13. [A Maximiliano]. Desejamos ainda fazer algumas perguntas, que talvez contribuam para que vos sintais mais aliviado. Em que época vivestes como poeta? Tivestes um nome conhecido?
– No reinado de Luís XV. Eu era pobre e desconhecido; amava a uma mulher, um anjo que vi passar num parque, num dia de primavera. Depois, só a revi em sonhos, e meus sonhos prometiam que eu a possuiria um dia.
14. O nome Elvira nos parece muito romântico, o que nos leva a pensar que se trate de um ser imaginário.
– Sim; era uma mulher. Sei seu nome porque um cavaleiro que passava perto dela a chamou Elvira. Ah! Era bem a mulher que minha imaginação havia sonhado. Eu a vejo ainda, sempre bela e encantadora. Ela é capaz de me fazer esquecer a Deus para vê-la e segui-la ainda.
15. Sofreis e podeis sofrer ainda muito tempo. De vós depende abreviar os vossos tormentos.
– Que me faz o sofrimento! Não podeis avaliar o que é um desejo insatisfeito. Meus desejos serão carnais? E, no entanto, eles me queimam, e as pulsações do coração, ao pensar nela, são mais fortes do que seriam se pensasse em Deus.
16. Nós vos lamentamos profundamente. Para trabalhar pelo vosso progresso é necessário que vos torneis útil e penseis mais em Deus do que o tendes feito.
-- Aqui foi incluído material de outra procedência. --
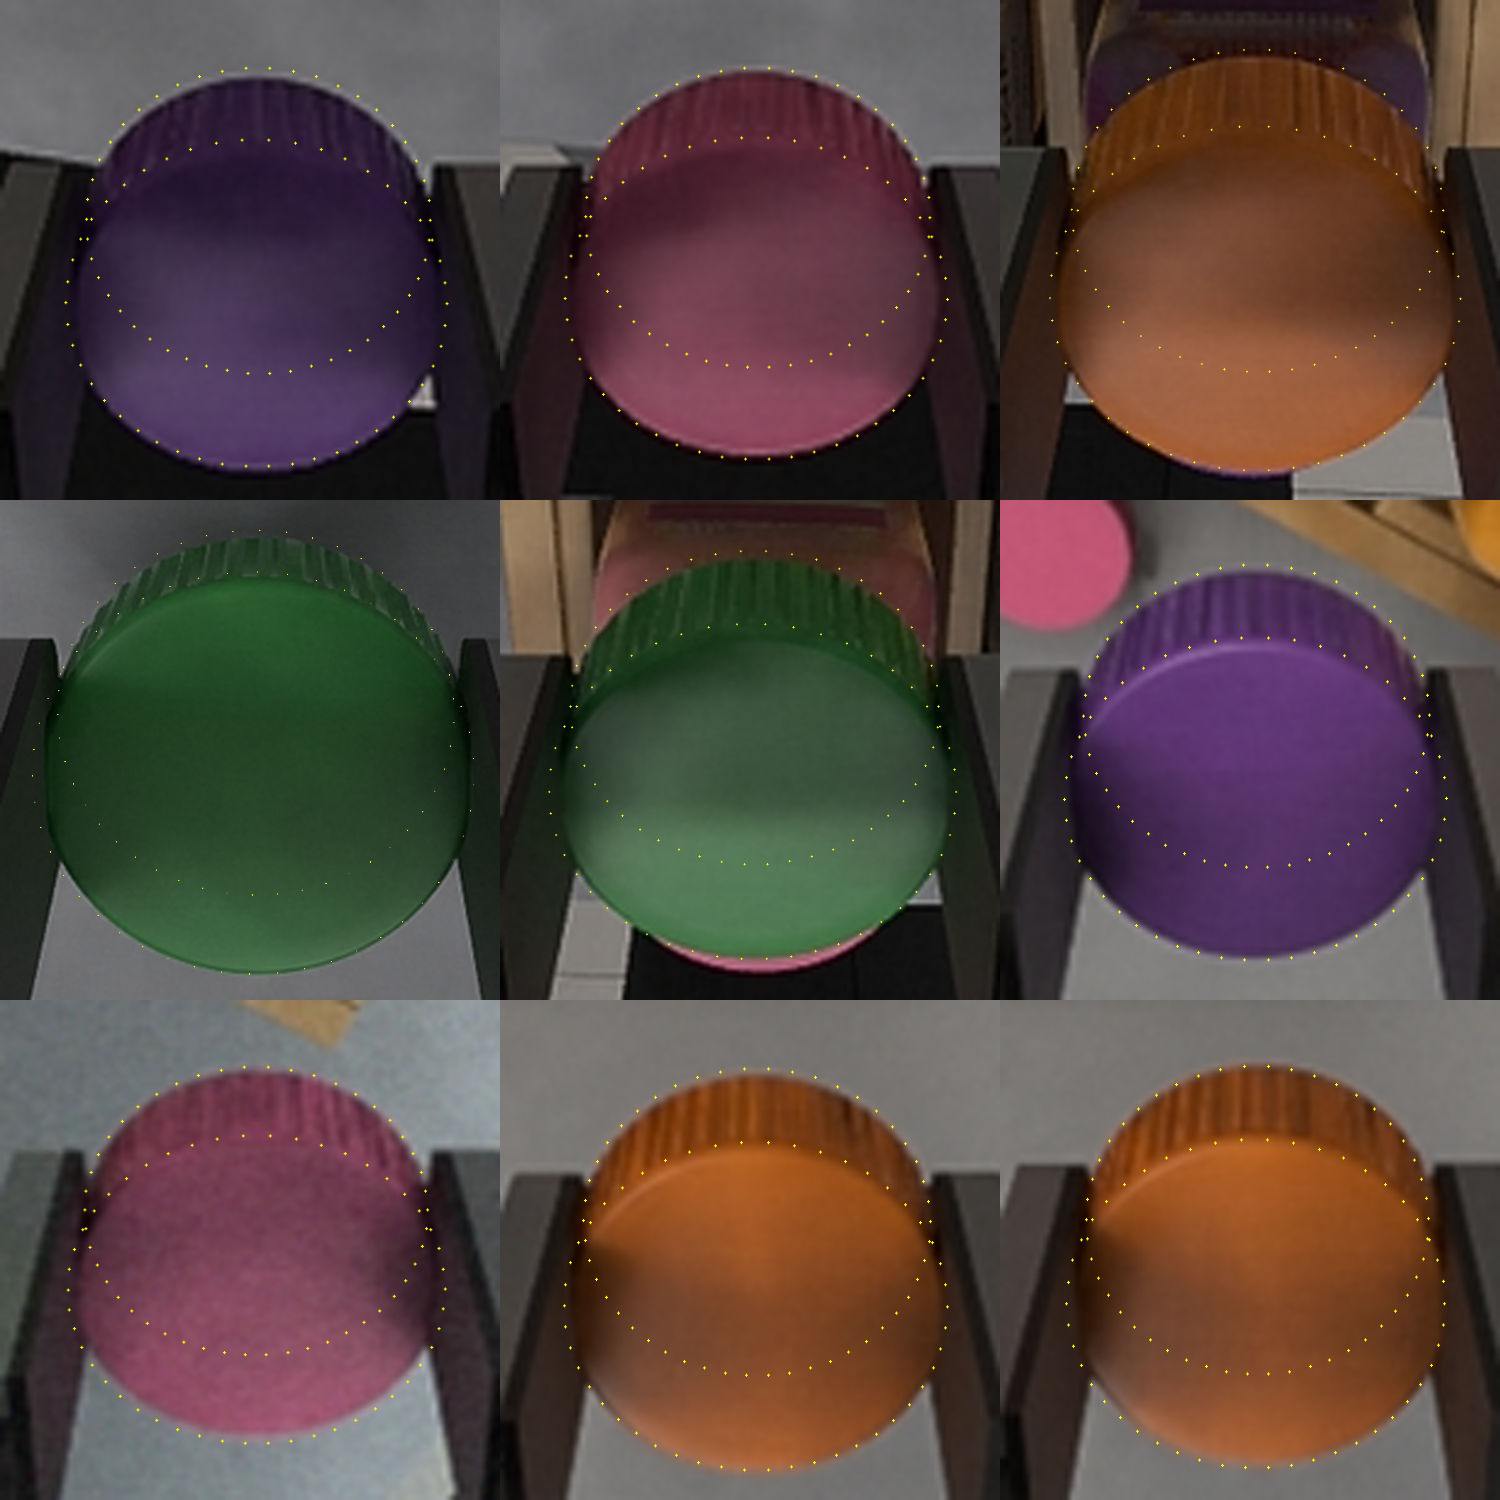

É preciso que soliciteis uma reencarnação com o único objetivo de reparar os erros e a inutilidade de vossas últimas existências. Não se diz que deveis esquecer a Elvira, mas pensar um pouco menos nela e um pouco mais em Deus, que pode abreviar os vossos tormentos se fizerdes o que for necessário. Secundaremos vossos esforços pelas nossas preces.
– Obrigado! Orai e tratai de arrancar Elvira de meu coração. Talvez um dia eu vos agradeça por isto.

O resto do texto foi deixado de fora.